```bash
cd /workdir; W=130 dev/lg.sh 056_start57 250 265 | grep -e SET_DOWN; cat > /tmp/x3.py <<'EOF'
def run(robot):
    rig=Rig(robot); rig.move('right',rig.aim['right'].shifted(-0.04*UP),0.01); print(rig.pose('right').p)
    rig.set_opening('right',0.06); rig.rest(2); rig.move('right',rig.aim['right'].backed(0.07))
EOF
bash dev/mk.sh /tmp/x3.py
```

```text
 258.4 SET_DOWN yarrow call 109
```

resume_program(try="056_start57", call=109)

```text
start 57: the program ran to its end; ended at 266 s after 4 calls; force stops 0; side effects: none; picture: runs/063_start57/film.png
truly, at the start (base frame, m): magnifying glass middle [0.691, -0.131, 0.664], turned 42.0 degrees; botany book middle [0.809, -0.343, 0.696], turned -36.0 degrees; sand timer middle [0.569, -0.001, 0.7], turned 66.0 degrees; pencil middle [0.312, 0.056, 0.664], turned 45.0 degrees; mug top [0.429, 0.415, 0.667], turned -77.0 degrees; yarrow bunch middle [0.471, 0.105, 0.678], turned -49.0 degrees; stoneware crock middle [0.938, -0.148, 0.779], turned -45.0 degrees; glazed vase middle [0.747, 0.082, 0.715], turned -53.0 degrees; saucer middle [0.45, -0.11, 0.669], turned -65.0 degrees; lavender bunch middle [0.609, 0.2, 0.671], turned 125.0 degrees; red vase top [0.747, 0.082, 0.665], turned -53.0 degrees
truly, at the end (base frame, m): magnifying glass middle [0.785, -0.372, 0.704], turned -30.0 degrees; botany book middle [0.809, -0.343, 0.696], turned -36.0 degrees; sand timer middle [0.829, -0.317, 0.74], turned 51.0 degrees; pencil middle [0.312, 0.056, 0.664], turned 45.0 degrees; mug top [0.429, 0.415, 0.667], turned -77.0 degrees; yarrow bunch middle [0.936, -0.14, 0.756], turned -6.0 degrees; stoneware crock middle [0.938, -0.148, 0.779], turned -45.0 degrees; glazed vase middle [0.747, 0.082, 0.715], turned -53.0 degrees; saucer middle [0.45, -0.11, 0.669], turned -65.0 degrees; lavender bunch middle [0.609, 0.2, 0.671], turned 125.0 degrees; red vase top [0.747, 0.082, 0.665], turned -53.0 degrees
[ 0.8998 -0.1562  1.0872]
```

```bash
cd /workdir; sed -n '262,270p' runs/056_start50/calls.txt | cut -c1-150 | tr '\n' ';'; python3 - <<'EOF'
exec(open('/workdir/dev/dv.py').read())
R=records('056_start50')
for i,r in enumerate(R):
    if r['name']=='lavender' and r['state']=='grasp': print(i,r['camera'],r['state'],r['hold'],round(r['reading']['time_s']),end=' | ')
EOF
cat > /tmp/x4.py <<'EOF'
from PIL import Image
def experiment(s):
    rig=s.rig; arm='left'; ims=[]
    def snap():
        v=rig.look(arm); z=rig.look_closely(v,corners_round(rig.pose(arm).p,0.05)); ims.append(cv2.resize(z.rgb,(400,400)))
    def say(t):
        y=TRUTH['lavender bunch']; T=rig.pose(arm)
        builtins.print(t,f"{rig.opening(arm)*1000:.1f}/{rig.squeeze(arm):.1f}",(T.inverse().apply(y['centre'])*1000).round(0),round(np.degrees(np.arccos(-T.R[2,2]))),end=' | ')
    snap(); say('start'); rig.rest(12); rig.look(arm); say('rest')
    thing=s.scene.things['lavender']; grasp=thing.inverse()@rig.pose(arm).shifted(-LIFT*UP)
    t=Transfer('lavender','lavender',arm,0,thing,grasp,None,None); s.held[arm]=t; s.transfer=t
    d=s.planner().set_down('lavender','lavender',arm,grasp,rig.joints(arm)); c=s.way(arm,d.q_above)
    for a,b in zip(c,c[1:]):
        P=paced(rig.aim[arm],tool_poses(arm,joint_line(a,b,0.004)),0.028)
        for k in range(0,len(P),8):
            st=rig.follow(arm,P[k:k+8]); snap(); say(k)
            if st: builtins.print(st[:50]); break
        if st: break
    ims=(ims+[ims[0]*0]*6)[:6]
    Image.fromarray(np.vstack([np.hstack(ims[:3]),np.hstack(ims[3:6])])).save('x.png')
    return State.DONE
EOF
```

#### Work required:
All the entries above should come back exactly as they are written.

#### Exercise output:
```bash
cd /workdir; W=130 dev/lg.sh 056_start57 250 265 | grep -e SET_DOWN; cat > /tmp/x3.py <<'EOF'
def run(robot):
    rig=Rig(robot); rig.move('right',rig.aim['right'].shifted(-0.04*UP),0.01); print(rig.pose('right').p)
    rig.set_opening('right',0.06); rig.rest(2); rig.move('right',rig.aim['right'].backed(0.07))
EOF
bash dev/mk.sh /tmp/x3.py
```

```text
 258.4 SET_DOWN yarrow call 109
```

resume_program(try="056_start57", call=109)

```text
start 57: the program ran to its end; ended at 266 s after 4 calls; force stops 0; side effects: none; picture: runs/063_start57/film.png
truly, at the start (base frame, m): magnifying glass middle [0.691, -0.131, 0.664], turned 42.0 degrees; botany book middle [0.809, -0.343, 0.696], turned -36.0 degrees; sand timer middle [0.569, -0.001, 0.7], turned 66.0 degrees; pencil middle [0.312, 0.056, 0.664], turned 45.0 degrees; mug top [0.429, 0.415, 0.667], turned -77.0 degrees; yarrow bunch middle [0.471, 0.105, 0.678], turned -49.0 degrees; stoneware crock middle [0.938, -0.148, 0.779], turned -45.0 degrees; glazed vase middle [0.747, 0.082, 0.715], turned -53.0 degrees; saucer middle [0.45, -0.11, 0.669], turned -65.0 degrees; lavender bunch middle [0.609, 0.2, 0.671], turned 125.0 degrees; red vase top [0.747, 0.082, 0.665], turned -53.0 degrees
truly, at the end (base frame, m): magnifying glass middle [0.785, -0.372, 0.704], turned -30.0 degrees; botany book middle [0.809, -0.343, 0.696], turned -36.0 degrees; sand timer middle [0.829, -0.317, 0.74], turned 51.0 degrees; pencil middle [0.312, 0.056, 0.664], turned 45.0 degrees; mug top [0.429, 0.415, 0.667], turned -77.0 degrees; yarrow bunch middle [0.936, -0.14, 0.756], turned -6.0 degrees; stoneware crock middle [0.938, -0.148, 0.779], turned -45.0 degrees; glazed vase middle [0.747, 0.082, 0.715], turned -53.0 degrees; saucer middle [0.45, -0.11, 0.669], turned -65.0 degrees; lavender bunch middle [0.609, 0.2, 0.671], turned 125.0 degrees; red vase top [0.747, 0.082, 0.665], turned -53.0 degrees
[ 0.8998 -0.1562  1.0872]
```

```bash
cd /workdir; sed -n '262,270p' runs/056_start50/calls.txt | cut -c1-150 | tr '\n' ';'; python3 - <<'EOF'
exec(open('/workdir/dev/dv.py').read())
R=records('056_start50')
for i,r in enumerate(R):
    if r['name']=='lavender' and r['state']=='grasp': print(i,r['camera'],r['state'],r['hold'],round(r['reading']['time_s']),end=' | ')
EOF
cat > /tmp/x4.py <<'EOF'
from PIL import Image
def experiment(s):
    rig=s.rig; arm='left'; ims=[]
    def snap():
        v=rig.look(arm); z=rig.look_closely(v,corners_round(rig.pose(arm).p,0.05)); ims.append(cv2.resize(z.rgb,(400,400)))
    def say(t):
        y=TRUTH['lavender bunch']; T=rig.pose(arm)
        builtins.print(t,f"{rig.opening(arm)*1000:.1f}/{rig.squeeze(arm):.1f}",(T.inverse().apply(y['centre'])*1000).round(0),round(np.degrees(np.arccos(-T.R[2,2]))),end=' | ')
    snap(); say('start'); rig.rest(12); rig.look(arm); say('rest')
    thing=s.scene.things['lavender']; grasp=thing.inverse()@rig.pose(arm).shifted(-LIFT*UP)
    t=Transfer('lavender','lavender',arm,0,thing,grasp,None,None); s.held[arm]=t; s.transfer=t
    d=s.planner().set_down('lavender','lavender',arm,grasp,rig.joints(arm)); c=s.way(arm,d.q_above)
    for a,b in zip(c,c[1:]):
        P=paced(rig.aim[arm],tool_poses(arm,joint_line(a,b,0.004)),0.028)
        for k in range(0,len(P),8):
            st=rig.follow(arm,P[k:k+8]); snap(); say(k)
            if st: builtins.print(st[:50]); break
        if st: break
    ims=(ims+[ims[0]*0]*6)[:6]
    Image.fromarray(np.vstack([np.hstack(ims[:3]),np.hstack(ims[3:6])])).save('x.png')
    return State.DONE
EOF
```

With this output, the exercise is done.